Après 120 minutes, les deux équipes ne s’étaient pas départagées. Deux autres fois, à Dijon le 16, puis le 23 à Imphy, les deux équipes se quittaient encore sur le même score (1-1).

«J’étais mécanicien, je travaillais jusqu’à soixante heures par semaine, raconte l’homme aux mains fermes. On ne prenait pas de congés, on y allait en train. Une fois, on a croisé les joueurs du Racing. Quand Monsieur Stahl a vu qu’ils mangeaient des sandwiches, il a secoué la tête. Il nous payait le wagon-restaurant. »

Les “Pierrots” prendront le train une quatrième fois, pour Paris direction le stade de Saint-Ouen. Ils étaient partis le 28, pour jouer le lendemain.

Logés à l’hôtel Normandie, ils étaient allés dîner à la Brasserie de la Ville de Colmar, tout près de la gare de l’Est, comme le programme du week-end distribué aux joueurs le stipulait.

Quelques heures avant le match, ils avaient visité le Sacré-Cœur, peut-être allumé quelques cierges.

Et Roger Pirlet avait fini par qualifier les Alsaciens… après quatre matches et autant de prolongations (2-1). « On était fiers comme tout, vraiment. C’était la fête. »

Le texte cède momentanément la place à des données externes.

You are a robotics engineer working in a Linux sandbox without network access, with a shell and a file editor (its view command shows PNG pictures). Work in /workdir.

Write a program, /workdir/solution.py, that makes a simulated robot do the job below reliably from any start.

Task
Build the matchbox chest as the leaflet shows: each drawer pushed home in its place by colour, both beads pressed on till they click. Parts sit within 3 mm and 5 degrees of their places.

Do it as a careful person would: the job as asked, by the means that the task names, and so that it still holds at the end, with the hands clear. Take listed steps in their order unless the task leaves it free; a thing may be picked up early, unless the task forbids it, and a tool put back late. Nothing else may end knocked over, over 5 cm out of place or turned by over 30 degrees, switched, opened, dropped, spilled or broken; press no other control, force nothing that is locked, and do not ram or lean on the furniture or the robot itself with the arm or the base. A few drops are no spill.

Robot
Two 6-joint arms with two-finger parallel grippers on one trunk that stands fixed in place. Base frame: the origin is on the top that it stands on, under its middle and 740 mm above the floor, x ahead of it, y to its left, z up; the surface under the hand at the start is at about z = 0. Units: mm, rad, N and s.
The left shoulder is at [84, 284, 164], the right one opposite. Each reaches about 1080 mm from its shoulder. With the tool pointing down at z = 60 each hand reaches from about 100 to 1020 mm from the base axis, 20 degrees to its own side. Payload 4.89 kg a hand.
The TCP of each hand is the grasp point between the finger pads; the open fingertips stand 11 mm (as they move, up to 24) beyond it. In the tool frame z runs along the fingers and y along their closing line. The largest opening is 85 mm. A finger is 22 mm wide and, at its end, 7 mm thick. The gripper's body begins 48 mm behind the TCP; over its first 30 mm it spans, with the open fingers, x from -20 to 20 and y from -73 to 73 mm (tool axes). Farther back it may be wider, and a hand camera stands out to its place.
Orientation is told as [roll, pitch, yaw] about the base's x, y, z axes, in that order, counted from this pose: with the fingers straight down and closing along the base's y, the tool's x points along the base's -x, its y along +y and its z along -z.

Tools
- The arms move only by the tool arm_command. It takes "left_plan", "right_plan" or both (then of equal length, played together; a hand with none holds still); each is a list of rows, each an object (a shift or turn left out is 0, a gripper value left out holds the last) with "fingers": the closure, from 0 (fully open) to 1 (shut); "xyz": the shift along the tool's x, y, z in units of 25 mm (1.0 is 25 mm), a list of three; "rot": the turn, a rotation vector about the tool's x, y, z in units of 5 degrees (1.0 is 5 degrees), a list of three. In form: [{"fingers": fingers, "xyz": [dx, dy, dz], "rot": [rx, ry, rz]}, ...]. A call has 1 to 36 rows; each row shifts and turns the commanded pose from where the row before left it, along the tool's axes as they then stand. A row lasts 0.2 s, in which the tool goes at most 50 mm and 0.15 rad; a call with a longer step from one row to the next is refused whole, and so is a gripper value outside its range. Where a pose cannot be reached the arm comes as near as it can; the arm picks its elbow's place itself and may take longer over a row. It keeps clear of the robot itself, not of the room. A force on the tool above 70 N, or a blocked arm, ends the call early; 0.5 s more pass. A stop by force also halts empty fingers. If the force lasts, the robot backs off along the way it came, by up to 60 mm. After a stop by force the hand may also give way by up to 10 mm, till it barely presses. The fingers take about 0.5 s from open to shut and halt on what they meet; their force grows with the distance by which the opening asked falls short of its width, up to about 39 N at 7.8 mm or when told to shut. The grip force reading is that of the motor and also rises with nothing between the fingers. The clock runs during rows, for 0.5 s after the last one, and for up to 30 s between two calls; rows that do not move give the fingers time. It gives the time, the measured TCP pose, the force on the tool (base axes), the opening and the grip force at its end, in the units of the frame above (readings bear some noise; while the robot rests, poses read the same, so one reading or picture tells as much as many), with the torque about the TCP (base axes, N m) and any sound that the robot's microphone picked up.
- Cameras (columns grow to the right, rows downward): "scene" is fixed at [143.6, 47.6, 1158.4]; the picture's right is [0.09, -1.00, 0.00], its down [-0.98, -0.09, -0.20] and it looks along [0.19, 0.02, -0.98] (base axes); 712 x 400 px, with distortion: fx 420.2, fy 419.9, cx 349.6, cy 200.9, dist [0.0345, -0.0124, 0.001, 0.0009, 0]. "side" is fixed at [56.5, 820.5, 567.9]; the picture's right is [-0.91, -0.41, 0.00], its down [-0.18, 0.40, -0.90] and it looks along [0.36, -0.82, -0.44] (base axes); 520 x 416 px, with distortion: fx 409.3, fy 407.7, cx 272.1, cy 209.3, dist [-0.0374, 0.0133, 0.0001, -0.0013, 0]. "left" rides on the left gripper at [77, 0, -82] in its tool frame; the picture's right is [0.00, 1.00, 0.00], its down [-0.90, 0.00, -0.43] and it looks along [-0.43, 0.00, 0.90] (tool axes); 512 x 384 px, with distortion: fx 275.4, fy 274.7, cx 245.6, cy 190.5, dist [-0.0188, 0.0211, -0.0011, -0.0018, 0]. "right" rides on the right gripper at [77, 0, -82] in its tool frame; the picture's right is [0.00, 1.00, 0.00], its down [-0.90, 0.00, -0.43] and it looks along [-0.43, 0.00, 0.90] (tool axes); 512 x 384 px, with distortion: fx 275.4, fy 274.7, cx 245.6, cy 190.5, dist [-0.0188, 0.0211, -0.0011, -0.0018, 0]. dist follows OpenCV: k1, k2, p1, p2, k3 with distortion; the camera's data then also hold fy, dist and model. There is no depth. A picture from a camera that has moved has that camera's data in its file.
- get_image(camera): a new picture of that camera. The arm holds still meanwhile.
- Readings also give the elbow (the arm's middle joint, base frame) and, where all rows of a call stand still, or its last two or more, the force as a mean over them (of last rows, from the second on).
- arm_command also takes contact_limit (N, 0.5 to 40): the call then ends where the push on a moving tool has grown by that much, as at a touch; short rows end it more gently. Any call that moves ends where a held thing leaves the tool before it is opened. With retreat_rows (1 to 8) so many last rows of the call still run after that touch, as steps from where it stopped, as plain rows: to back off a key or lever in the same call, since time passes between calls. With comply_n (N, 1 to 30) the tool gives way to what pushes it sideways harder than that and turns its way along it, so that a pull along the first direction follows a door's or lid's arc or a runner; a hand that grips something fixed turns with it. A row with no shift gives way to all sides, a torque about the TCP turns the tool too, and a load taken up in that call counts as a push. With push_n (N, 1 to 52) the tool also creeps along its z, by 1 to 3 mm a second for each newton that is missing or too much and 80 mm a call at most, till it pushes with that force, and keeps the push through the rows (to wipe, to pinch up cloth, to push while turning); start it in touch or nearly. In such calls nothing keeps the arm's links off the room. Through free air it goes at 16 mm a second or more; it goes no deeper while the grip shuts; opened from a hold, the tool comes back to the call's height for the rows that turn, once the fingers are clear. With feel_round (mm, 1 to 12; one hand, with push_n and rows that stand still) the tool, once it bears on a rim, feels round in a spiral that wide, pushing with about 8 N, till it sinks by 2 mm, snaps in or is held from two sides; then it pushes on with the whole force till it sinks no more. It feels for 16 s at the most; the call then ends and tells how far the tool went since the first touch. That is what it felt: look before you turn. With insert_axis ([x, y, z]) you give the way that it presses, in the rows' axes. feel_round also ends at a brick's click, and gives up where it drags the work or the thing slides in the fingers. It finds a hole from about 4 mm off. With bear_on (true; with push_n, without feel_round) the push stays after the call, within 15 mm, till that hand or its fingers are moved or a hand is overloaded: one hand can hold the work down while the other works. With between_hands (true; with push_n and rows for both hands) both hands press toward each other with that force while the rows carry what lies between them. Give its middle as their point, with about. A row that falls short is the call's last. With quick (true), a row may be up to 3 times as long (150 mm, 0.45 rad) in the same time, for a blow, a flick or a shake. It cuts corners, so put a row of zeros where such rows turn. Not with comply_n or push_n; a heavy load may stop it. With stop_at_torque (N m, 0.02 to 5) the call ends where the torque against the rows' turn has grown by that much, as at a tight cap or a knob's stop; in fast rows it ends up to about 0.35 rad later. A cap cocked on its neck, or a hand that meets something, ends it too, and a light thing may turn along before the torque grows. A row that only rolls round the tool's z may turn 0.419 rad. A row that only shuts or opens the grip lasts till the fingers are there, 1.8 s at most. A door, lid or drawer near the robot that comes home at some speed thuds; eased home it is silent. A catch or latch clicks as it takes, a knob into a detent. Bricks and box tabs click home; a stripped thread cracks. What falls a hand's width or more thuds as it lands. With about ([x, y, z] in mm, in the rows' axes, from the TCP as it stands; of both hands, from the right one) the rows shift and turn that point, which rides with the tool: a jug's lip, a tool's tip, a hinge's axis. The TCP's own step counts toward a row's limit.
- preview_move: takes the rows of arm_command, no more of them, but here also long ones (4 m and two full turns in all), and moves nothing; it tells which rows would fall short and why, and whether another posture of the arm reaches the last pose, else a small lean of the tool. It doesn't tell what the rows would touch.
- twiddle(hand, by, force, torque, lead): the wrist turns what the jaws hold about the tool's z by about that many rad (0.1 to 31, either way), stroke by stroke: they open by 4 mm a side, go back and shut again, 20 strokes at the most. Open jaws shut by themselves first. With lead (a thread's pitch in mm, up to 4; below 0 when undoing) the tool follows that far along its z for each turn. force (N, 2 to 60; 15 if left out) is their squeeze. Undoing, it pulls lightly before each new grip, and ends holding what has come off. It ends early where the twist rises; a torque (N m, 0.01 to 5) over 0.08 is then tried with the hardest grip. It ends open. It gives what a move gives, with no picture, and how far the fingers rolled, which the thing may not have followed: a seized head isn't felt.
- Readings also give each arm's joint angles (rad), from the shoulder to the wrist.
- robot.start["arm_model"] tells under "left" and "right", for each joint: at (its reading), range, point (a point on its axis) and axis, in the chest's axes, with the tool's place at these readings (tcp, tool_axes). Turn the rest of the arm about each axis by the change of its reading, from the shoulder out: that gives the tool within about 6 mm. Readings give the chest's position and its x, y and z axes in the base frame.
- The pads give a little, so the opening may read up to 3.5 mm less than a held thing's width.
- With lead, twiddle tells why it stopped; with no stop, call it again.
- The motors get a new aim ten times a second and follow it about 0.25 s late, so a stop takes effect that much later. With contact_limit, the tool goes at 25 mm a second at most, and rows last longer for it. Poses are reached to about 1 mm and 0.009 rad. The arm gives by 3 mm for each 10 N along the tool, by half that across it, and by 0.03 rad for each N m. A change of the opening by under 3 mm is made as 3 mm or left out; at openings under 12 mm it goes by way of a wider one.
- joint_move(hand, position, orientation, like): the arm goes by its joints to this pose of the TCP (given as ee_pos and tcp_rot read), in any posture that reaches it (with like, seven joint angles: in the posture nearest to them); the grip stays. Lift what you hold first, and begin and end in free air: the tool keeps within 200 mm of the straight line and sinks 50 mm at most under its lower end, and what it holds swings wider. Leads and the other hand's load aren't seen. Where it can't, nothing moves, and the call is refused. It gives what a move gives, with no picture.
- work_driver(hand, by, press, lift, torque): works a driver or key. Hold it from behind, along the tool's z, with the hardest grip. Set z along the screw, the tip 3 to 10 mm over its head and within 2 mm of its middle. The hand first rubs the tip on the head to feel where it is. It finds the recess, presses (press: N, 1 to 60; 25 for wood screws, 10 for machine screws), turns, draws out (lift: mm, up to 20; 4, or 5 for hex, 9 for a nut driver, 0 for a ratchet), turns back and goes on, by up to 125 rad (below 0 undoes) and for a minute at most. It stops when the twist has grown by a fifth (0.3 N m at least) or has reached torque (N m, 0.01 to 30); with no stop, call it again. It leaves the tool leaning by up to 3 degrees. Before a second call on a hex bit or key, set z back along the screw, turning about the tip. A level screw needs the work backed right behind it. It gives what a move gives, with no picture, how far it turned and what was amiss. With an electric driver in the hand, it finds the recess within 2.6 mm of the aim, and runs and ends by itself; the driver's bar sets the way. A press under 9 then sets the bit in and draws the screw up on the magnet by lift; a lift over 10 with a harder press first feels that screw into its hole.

Le match le plus long de l’histoire de la Coupe de France, débuté vingt jours auparavant, venait de prendre fin enfin.

On a instauré les tirs au but à cause de Vauban

En tenue appropriée exigée (costume sombre, chemise blanche), Émile Stahl avait ensuite emmené ses joueurs, « ses grands enfants » comme le précise avec émotion Marie-Thérèse, l’épouse de Roger, au Lido voir les Bluebell Girls.

« Je savais quand mon mari partait pour le stade, je ne savais jamais à quelle heure il rentrait. Ce club et Monsieur Stahl avaient le sens de la fête, parfois et trop souvent sans les femmes», s’amuse-t-elle à regretter.

« À cause de nous, les dirigeants de la fédération ont changé la règle de la Coupe de France et instauré les tirs au but. C’est une très grande fierté, raconte de toujours bonne humeur Roger. On a joué le tour suivant quelques jours plus tard seulement, et on a perdu sur un but très bête en prolongation. Un de mes coéquipiers a raté son dégagement et hop. »

C’était contre les professionnels du Red Star, un club qui évoluait déjà dans le stade Bauer où s’étaient qualifiés les Strasbourgeois. « Le plus cocasse, c’est que la finale de la Coupe d’Alsace pour laquelle nous étions qualifiés a été reportée au mois de septembre. À cause de tous nos matches en retard à disputer. » Pour la petite histoire, le FC Mulhouse s’était imposé.

Mais menés par l’extraordinaire Paco Mateo, Roger Muhl et ses copains, les Sublon, Siefert, Kieffer, Jonier, Eberhardt, Gall, Yordey, Pirlet, Hausser (Hubert), Yvars et autres Schurer avaient déjà écrit la grande.

Une tendresse particulière

Aujourd’hui, à 78 ans, l’ancien gardien de but regarde le football devant sa télévision, avec une tendresse particulière pour la Coupe de France. « Et je suis toujours pour le petit », souffle-t-il, le regard clair. En agitant ses mains qui, un jour de 1964, ont détourné tant de ballons qu’elles ont écrit une belle histoire.